Tra petizioni, iniziative mediatiche e formule ambigue, si sta scivolando da una presunta “resistenza” a una legittimazione di fatto dell’usurpazione. Non tutto ciò che appare lotta per la verità lo è davvero. E non ogni firma difende la Chiesa.

È francamente incredibile assistere, ancora una volta, ai giochi di prestigio mediatici di Andrea Cionci: raccolte di firme, iniziative “procedurali”, appelli ridondanti che, al netto delle parole, finiscono sempre nello stesso punto. Un punto gravissimo. Quello di rivolgersi al capo dell’attuale struttura usurpante chiamandolo, senza esitazione, “Sua Santità”.

Questo non è un dettaglio. È il cuore del problema.

Da anni si ripete lo stesso copione: si promette chiarezza, si invoca un “processo”, si alimenta l’illusione che basti una pressione numerica o una procedura amministrativa per risolvere una questione che è, prima di tutto, dottrinale e soprannaturale.

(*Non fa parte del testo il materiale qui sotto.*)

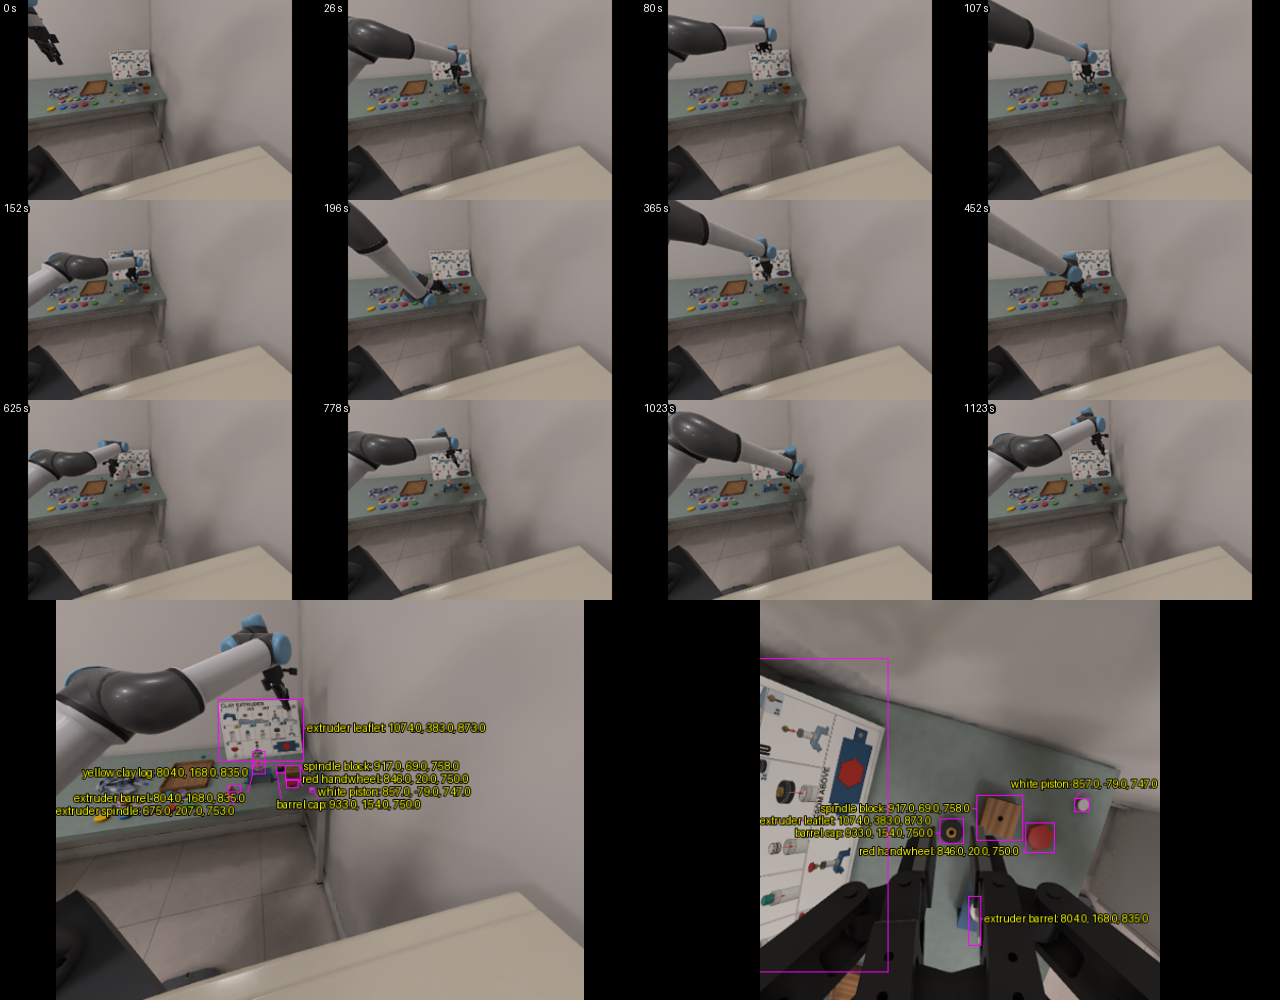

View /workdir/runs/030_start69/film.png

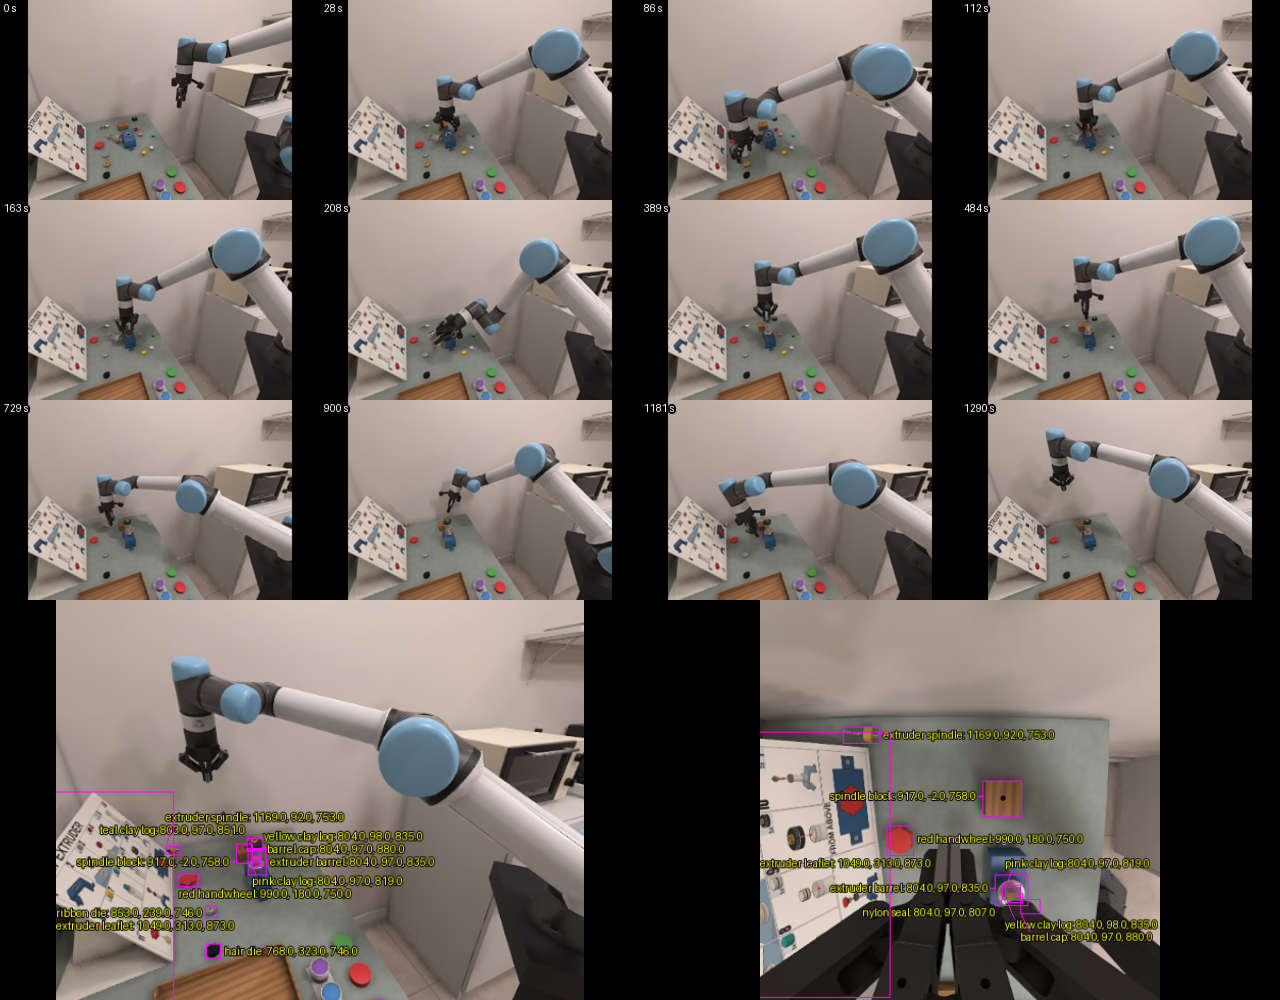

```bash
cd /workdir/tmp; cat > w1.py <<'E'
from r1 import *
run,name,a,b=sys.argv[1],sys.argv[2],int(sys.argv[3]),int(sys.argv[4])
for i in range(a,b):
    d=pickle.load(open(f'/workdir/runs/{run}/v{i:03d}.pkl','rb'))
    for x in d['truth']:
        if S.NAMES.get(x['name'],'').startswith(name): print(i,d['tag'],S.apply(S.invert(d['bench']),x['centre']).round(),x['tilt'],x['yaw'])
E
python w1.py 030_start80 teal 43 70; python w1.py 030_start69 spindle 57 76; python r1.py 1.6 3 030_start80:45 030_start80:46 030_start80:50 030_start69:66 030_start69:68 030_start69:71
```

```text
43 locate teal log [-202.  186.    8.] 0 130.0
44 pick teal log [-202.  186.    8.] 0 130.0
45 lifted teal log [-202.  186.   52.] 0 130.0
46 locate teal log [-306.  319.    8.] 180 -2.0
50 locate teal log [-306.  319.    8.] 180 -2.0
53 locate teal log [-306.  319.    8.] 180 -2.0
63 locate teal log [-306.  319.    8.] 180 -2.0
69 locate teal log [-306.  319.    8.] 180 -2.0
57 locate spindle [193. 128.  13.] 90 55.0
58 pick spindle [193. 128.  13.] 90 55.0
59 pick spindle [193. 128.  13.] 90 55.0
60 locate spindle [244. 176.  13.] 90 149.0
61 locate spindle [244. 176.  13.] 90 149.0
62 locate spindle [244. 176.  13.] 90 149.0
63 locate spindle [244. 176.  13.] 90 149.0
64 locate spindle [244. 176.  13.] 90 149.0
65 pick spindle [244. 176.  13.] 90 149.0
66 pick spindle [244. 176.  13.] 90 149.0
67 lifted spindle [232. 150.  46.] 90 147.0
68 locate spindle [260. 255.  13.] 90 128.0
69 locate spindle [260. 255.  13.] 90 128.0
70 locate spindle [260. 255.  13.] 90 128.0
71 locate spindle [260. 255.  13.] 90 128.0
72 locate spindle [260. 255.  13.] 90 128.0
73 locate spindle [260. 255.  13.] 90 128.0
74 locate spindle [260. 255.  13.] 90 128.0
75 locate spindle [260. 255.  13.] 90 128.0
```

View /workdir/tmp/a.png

Il risultato è sempre identico: nessuna verità proclamata, nessuna rottura reale con l’inganno, e una progressiva normalizzazione dell’usurpazione.

Il linguaggio tradisce l’intenzione. Chi chiama “Sua Santità” chi non lo è, sta già concedendo ciò che dice di voler mettere in discussione. È una contraddizione insanabile. Non si può, nello stesso gesto, denunciare un problema di legittimità e allo stesso tempo riconoscere l’autorità che si pretende di contestare.

Queste iniziative, presentate come audaci, finiscono per essere perfettamente innocue per il sistema. Anzi: lo rafforzano. Perché canalizzano il dissenso verso binari sterili, controllati, ripetitivi. Danno l’illusione dell’azione mentre disinnescano la vera resistenza.

La verità non nasce da una petizione. Non si vota. Non si negozia. Non si ottiene per accumulo di firme. La verità si proclama, anche quando costa. Soprattutto quando costa.

Il Popolo fedele non ha bisogno di nuovi moduli da compilare. Ha bisogno di chiarezza, di coraggio, di una presa di posizione netta che chiami le cose con il loro nome. Ha bisogno di uscire dalla logica del “forse”, del “vedremo”, del “procediamo”.

Continuare su questa strada significa solo una cosa: accompagnare lentamente le coscienze verso l’accettazione dell’errore come normalità. È una claudicazione mascherata da prudenza. Una resa rivestita di tecnicismi.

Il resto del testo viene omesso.